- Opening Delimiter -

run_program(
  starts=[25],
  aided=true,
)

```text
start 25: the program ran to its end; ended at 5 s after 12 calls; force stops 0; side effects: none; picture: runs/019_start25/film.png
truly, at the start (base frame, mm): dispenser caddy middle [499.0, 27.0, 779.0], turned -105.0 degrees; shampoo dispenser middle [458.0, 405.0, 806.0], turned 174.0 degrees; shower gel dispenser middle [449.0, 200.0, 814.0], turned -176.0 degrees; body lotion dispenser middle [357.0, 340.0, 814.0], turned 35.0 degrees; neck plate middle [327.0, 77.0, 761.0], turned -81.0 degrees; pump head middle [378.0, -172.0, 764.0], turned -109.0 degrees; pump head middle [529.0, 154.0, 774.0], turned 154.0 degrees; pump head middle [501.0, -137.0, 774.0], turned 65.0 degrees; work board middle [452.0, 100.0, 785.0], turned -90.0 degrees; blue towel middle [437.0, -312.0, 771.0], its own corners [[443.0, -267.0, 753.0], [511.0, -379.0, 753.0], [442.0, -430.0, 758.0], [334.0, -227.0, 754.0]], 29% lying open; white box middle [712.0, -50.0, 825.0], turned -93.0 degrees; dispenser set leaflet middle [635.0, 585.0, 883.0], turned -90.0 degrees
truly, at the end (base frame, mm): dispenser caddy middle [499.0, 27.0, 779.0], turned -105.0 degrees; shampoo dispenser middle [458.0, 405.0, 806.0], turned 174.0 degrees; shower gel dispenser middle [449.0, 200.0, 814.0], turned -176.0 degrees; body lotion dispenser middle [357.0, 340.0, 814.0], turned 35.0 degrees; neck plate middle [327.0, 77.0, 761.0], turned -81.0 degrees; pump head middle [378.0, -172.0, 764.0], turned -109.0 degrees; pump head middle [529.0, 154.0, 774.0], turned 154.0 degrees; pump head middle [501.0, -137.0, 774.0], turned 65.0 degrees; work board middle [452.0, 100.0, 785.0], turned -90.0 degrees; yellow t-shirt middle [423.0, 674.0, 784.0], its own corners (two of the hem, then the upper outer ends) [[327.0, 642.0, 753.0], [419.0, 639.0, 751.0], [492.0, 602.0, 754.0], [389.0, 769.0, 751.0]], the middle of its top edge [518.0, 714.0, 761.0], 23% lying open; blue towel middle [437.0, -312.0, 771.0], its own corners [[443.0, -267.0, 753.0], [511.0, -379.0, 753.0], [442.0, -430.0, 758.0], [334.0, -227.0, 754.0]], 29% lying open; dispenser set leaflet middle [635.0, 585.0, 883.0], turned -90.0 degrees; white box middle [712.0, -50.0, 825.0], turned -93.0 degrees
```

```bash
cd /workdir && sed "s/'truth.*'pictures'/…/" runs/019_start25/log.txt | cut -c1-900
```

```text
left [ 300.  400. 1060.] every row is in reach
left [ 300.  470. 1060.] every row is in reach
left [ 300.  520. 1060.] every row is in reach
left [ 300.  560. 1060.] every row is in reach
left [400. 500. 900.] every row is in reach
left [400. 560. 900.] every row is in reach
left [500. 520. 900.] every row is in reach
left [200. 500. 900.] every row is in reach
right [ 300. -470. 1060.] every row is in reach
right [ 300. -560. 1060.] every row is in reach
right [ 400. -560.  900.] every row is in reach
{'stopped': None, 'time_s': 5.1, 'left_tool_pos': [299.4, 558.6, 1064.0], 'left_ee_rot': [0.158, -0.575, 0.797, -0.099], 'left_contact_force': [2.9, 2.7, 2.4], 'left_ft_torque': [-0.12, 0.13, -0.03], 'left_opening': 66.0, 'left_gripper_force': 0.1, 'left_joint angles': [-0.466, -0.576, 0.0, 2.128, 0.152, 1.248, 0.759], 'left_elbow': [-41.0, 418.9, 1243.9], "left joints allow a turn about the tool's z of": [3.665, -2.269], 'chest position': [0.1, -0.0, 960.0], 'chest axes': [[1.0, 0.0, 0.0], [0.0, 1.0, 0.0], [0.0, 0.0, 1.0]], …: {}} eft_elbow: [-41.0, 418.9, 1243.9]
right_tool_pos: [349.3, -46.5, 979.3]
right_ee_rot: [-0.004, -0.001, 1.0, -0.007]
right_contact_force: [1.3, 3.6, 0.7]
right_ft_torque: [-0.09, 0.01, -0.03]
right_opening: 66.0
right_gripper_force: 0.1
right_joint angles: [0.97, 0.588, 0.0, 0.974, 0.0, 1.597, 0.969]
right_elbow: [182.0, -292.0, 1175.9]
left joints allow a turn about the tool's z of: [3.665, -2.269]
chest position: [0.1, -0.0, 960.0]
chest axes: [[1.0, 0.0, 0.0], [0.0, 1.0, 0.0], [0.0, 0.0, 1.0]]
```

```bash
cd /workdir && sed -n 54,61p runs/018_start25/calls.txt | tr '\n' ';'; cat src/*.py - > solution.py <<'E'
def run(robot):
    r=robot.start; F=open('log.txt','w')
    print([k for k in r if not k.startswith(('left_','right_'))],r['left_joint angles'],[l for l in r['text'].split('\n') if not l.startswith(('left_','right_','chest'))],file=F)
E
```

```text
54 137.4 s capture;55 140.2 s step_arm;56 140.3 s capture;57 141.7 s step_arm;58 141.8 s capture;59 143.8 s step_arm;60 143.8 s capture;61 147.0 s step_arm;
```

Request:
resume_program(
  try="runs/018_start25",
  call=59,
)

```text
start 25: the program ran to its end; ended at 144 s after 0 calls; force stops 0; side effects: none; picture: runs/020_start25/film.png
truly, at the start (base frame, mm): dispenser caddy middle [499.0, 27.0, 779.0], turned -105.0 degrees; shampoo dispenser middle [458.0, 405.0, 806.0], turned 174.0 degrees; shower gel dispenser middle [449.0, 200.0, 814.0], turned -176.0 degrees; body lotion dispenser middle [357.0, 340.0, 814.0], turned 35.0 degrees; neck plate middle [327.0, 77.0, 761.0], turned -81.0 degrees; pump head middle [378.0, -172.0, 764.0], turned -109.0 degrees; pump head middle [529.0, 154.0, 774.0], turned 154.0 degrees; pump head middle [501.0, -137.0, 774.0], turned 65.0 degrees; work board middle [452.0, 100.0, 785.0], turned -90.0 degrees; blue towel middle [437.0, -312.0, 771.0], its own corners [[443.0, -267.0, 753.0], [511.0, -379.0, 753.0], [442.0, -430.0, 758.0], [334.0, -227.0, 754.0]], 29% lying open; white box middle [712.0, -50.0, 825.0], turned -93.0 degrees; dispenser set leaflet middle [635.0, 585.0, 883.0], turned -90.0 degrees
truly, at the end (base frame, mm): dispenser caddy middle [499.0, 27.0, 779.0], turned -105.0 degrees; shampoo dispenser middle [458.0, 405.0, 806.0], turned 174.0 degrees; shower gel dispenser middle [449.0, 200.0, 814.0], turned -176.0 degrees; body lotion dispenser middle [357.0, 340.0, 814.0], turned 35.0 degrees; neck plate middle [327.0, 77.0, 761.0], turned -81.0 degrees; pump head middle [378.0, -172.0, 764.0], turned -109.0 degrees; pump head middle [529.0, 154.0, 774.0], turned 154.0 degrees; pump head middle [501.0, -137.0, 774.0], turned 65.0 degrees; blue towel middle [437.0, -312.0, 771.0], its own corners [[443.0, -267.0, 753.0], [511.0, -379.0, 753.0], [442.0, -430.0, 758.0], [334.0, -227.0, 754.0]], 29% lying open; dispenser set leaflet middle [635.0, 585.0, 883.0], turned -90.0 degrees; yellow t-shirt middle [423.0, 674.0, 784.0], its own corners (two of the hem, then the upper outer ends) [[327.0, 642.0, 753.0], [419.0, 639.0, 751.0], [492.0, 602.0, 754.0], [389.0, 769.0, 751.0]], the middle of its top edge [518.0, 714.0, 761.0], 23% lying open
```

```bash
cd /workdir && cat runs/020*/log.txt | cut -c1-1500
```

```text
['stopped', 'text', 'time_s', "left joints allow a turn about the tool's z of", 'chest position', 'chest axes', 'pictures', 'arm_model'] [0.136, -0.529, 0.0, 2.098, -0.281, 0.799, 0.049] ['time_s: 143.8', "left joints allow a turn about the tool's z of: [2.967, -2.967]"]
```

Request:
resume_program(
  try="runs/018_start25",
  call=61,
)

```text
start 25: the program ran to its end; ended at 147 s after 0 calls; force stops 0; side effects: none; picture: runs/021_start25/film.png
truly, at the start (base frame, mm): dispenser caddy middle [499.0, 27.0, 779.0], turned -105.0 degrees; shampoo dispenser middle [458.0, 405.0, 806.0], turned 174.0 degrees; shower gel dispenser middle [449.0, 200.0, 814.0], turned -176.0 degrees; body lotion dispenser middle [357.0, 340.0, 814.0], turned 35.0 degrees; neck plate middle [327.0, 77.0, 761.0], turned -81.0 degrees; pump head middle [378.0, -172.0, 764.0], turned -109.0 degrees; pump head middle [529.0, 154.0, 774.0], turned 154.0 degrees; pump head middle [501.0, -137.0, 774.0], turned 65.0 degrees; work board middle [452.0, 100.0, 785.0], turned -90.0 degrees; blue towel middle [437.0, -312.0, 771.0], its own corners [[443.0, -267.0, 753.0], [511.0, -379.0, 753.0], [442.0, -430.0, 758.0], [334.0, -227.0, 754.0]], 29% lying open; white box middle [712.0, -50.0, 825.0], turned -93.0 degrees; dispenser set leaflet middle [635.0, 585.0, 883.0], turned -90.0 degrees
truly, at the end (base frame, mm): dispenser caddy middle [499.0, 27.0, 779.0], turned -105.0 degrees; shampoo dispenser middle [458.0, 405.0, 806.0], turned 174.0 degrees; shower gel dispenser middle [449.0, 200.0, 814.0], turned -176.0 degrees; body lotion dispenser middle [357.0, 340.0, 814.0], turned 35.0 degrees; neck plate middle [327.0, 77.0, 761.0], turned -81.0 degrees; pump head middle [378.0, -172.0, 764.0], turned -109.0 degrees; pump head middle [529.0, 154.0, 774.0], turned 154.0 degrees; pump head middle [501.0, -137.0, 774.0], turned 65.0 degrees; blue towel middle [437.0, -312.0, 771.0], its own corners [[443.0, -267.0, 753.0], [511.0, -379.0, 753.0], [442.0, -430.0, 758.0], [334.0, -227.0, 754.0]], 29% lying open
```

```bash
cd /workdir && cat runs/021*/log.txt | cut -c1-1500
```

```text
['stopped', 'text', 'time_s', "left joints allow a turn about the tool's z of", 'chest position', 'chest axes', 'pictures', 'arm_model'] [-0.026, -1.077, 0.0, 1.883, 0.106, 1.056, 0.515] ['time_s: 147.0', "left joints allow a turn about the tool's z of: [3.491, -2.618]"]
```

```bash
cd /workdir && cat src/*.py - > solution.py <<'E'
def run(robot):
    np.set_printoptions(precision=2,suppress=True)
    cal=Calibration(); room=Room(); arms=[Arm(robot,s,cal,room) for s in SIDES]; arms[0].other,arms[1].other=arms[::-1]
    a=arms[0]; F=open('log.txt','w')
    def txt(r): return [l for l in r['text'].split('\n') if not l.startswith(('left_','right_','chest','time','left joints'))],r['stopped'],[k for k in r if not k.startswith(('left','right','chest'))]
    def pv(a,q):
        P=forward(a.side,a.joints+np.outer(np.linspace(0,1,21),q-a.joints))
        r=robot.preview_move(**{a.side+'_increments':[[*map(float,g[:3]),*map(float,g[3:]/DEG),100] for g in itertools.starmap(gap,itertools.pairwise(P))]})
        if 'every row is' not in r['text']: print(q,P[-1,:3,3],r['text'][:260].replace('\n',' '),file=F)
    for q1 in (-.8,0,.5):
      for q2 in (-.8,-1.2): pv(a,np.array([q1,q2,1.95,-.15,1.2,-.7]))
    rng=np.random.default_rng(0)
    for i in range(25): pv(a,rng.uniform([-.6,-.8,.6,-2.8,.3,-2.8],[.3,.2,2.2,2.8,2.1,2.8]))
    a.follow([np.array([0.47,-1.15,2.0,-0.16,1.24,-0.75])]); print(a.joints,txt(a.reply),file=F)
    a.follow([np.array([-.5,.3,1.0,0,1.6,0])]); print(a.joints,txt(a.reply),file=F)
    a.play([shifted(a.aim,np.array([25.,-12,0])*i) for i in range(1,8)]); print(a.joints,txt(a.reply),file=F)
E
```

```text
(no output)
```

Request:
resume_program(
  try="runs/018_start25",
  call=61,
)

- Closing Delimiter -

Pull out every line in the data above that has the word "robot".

def run(robot):
    r=robot.start; F=open('log.txt','w')
def run(robot):
    cal=Calibration(); room=Room(); arms=[Arm(robot,s,cal,room) for s in SIDES]; arms[0].other,arms[1].other=arms[::-1]
        r=robot.preview_move(**{a.side+'_increments':[[*map(float,g[:3]),*map(float,g[3:]/DEG),100] for g in itertools.starmap(gap,itertools.pairwise(P))]})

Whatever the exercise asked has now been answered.